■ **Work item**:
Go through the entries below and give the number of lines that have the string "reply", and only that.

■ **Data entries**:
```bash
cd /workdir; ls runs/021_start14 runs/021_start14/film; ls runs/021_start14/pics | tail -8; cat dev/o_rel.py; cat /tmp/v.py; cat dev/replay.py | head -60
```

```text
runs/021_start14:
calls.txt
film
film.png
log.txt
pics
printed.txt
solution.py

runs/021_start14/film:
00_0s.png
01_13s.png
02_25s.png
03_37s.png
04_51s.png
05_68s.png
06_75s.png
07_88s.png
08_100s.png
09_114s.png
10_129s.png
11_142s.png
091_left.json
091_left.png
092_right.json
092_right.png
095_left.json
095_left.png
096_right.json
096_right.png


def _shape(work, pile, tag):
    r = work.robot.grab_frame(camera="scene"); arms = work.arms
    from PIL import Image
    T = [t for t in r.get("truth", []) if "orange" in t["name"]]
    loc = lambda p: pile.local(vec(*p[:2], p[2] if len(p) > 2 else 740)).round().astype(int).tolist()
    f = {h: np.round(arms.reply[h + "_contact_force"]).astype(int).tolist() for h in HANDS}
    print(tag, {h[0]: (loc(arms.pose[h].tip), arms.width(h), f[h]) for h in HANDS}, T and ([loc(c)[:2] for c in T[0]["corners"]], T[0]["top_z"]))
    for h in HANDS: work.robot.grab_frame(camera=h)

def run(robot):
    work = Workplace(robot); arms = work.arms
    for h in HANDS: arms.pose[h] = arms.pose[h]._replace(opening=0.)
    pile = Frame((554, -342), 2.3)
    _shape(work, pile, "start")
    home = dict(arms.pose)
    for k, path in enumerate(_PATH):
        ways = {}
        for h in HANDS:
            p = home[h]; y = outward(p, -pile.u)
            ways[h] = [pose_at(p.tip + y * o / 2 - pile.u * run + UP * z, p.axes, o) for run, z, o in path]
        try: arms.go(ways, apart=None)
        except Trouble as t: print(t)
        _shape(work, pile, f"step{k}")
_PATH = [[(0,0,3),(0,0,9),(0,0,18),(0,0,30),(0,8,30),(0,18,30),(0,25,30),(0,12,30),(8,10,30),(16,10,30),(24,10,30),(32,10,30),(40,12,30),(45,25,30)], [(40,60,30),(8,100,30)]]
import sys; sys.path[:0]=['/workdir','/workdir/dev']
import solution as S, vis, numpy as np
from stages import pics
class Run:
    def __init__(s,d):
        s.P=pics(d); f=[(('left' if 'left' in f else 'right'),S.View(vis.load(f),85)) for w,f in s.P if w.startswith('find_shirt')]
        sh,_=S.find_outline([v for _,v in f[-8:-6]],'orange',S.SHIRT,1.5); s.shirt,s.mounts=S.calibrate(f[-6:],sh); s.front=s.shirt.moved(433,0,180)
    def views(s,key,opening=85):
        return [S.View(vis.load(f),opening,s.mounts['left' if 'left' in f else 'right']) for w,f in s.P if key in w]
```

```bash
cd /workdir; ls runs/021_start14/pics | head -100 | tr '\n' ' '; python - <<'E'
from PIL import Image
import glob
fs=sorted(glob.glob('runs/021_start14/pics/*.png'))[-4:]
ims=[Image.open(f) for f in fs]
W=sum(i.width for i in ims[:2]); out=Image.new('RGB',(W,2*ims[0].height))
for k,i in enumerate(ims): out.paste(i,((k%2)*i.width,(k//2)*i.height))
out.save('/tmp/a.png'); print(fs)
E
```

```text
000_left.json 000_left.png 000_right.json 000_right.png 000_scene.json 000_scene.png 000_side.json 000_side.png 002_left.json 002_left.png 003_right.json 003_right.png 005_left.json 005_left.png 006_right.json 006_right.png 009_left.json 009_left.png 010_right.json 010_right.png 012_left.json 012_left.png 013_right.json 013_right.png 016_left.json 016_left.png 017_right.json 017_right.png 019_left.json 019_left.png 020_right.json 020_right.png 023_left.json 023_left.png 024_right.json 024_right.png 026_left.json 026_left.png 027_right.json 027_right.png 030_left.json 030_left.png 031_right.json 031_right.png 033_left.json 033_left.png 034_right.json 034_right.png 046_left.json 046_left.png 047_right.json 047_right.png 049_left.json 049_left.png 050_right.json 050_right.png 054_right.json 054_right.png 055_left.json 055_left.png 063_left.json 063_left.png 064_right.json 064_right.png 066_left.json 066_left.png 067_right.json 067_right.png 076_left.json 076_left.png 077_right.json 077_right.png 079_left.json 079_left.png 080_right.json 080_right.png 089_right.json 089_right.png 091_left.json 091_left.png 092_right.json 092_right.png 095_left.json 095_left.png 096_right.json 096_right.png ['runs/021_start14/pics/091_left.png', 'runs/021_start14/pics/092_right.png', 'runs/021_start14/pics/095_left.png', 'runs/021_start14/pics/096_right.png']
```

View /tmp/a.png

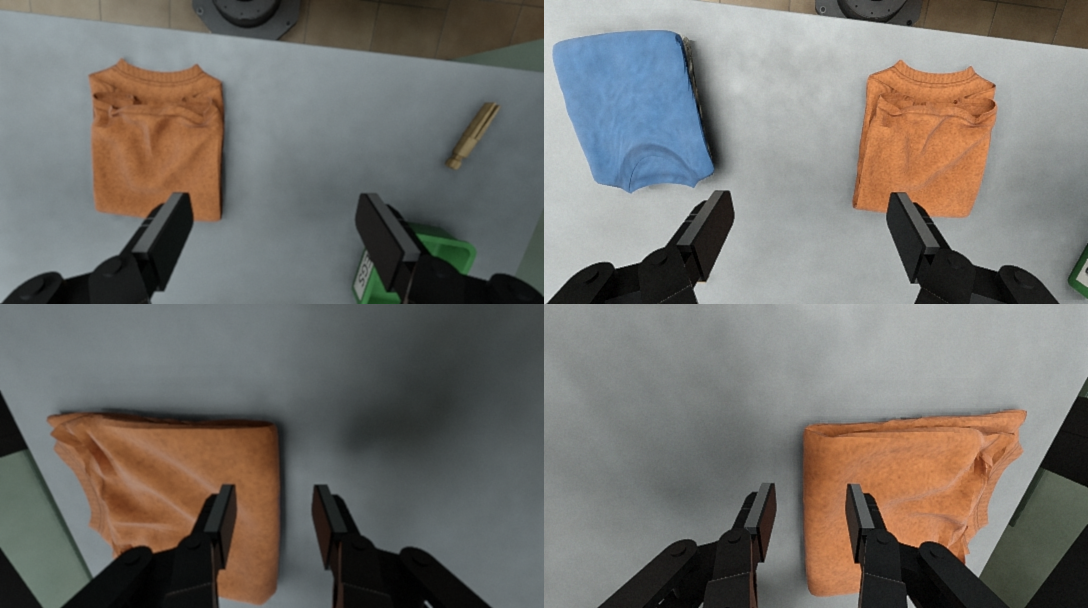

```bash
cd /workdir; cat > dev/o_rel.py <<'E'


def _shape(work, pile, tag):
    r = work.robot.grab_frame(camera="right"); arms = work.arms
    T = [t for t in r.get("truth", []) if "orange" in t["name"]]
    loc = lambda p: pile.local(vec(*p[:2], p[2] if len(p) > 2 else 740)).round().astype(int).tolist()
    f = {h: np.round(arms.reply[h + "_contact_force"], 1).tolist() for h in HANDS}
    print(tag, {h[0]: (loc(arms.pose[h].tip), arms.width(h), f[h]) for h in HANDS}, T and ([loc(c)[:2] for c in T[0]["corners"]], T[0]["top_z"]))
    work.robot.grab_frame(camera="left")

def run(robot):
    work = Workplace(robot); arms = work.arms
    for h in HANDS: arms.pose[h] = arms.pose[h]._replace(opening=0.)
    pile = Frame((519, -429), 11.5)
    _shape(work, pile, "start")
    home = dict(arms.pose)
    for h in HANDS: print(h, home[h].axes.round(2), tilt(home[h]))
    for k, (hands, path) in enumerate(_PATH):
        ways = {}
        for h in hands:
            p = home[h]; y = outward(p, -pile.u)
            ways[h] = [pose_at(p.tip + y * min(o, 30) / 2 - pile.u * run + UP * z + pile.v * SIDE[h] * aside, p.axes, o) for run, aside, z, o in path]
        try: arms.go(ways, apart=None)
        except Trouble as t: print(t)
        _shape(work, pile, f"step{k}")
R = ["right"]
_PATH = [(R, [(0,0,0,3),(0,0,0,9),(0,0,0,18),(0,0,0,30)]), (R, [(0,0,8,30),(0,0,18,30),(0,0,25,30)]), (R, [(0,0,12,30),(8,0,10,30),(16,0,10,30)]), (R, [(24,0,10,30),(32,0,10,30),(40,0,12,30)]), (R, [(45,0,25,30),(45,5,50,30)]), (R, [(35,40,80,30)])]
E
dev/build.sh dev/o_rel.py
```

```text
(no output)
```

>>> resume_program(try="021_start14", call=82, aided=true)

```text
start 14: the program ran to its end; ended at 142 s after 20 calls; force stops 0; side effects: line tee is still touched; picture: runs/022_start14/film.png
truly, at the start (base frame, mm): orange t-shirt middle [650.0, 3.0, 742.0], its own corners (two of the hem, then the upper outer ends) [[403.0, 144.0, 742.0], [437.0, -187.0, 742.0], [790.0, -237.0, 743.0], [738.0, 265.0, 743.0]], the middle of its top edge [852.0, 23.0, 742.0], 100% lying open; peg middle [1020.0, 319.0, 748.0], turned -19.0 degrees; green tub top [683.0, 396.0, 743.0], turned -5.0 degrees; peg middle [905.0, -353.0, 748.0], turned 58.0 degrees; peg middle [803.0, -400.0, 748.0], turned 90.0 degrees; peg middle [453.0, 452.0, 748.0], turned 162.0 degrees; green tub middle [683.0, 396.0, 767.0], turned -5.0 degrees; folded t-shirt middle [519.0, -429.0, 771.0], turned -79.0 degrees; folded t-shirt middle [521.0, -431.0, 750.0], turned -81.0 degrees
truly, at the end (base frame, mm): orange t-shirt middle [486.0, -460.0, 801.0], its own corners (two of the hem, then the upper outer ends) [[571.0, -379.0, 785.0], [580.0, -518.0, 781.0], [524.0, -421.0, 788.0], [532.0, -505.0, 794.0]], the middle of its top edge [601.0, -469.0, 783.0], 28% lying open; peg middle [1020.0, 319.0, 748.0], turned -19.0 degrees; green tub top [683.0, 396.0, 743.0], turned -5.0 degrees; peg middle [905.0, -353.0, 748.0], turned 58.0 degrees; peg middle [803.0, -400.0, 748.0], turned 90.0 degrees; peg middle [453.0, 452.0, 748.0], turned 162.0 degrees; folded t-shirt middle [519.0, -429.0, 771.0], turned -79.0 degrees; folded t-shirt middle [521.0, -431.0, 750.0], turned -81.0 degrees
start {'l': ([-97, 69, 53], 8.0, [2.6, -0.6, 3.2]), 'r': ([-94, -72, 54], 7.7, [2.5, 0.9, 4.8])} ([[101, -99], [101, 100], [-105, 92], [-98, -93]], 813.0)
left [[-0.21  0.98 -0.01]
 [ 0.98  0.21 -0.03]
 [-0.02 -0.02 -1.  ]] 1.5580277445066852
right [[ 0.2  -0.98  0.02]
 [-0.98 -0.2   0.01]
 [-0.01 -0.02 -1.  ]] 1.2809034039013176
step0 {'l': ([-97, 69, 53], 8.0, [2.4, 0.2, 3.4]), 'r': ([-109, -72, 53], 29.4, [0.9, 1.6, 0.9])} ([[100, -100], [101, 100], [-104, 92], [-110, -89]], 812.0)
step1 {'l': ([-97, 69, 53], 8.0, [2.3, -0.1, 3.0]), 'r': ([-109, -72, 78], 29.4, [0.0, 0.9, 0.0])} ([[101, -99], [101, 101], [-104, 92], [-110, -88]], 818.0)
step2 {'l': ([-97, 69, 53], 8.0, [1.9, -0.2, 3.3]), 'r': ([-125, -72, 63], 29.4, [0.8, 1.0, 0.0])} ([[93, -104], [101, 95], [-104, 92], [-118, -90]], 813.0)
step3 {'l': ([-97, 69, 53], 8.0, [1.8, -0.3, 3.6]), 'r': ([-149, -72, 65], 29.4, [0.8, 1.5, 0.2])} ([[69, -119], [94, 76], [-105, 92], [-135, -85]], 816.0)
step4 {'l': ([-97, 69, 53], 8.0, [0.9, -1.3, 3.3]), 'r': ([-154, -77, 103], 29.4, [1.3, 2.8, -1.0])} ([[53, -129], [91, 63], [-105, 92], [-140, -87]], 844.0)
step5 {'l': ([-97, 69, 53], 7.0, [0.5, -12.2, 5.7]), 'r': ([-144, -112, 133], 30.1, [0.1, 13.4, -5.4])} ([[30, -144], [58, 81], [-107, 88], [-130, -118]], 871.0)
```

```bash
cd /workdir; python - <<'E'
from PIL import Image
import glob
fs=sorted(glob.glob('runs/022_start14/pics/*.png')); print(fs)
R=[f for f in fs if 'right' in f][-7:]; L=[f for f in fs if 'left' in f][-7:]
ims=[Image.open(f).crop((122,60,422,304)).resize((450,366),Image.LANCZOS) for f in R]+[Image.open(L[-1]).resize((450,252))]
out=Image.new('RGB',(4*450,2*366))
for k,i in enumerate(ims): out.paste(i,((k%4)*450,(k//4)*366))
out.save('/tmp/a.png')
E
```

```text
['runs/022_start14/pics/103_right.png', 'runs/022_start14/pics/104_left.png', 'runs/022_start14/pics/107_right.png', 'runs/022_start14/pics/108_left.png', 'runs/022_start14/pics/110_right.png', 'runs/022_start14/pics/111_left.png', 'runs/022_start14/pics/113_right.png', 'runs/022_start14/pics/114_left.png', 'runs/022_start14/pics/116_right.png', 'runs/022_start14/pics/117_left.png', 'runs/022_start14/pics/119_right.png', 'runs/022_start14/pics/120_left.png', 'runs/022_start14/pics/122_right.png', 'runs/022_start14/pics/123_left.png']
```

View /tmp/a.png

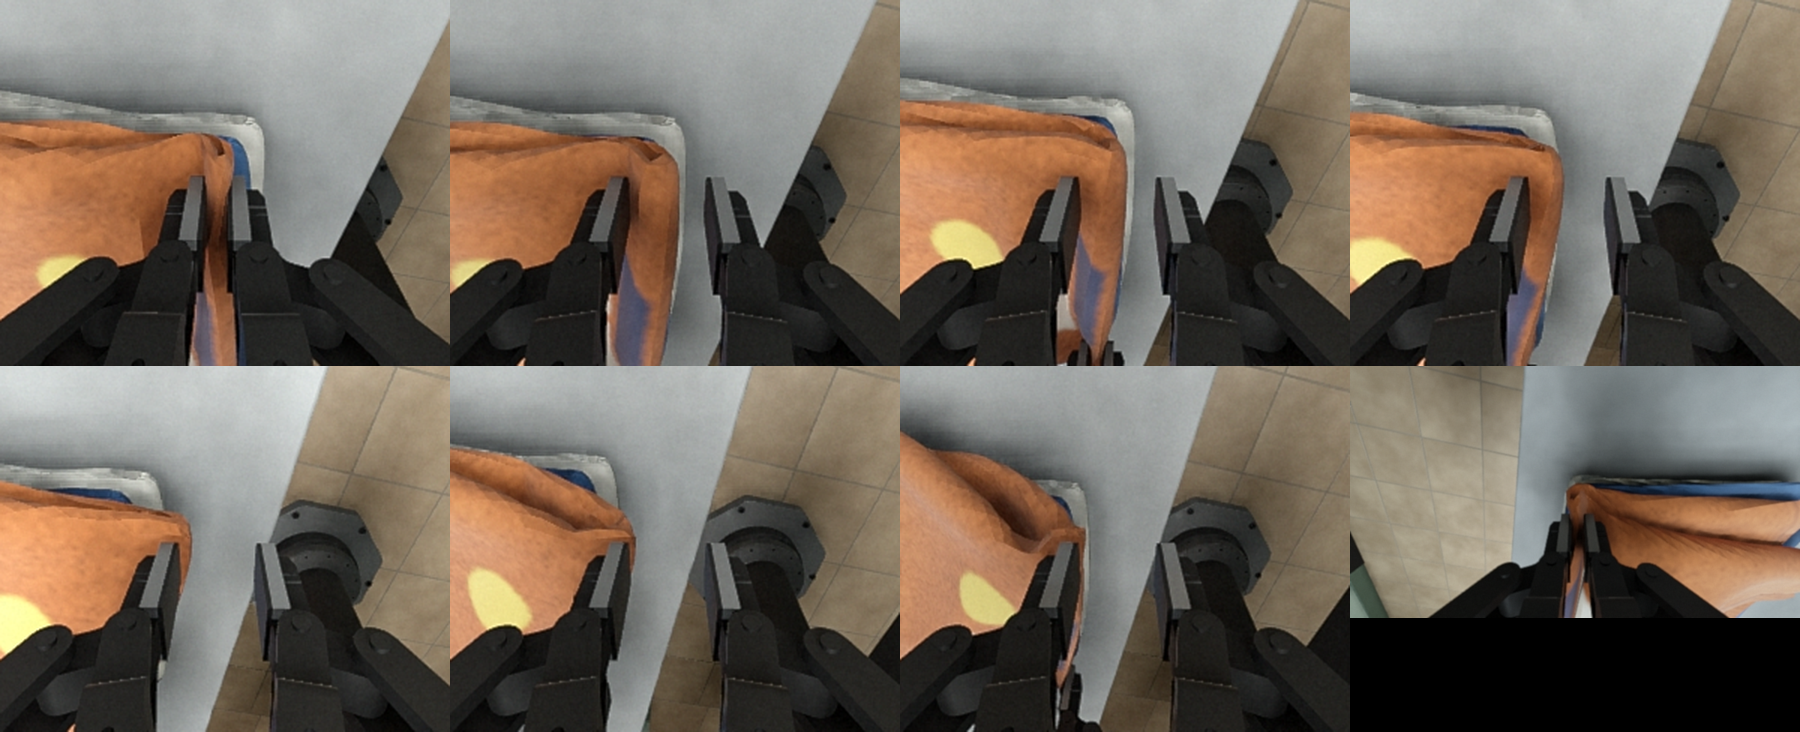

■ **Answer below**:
2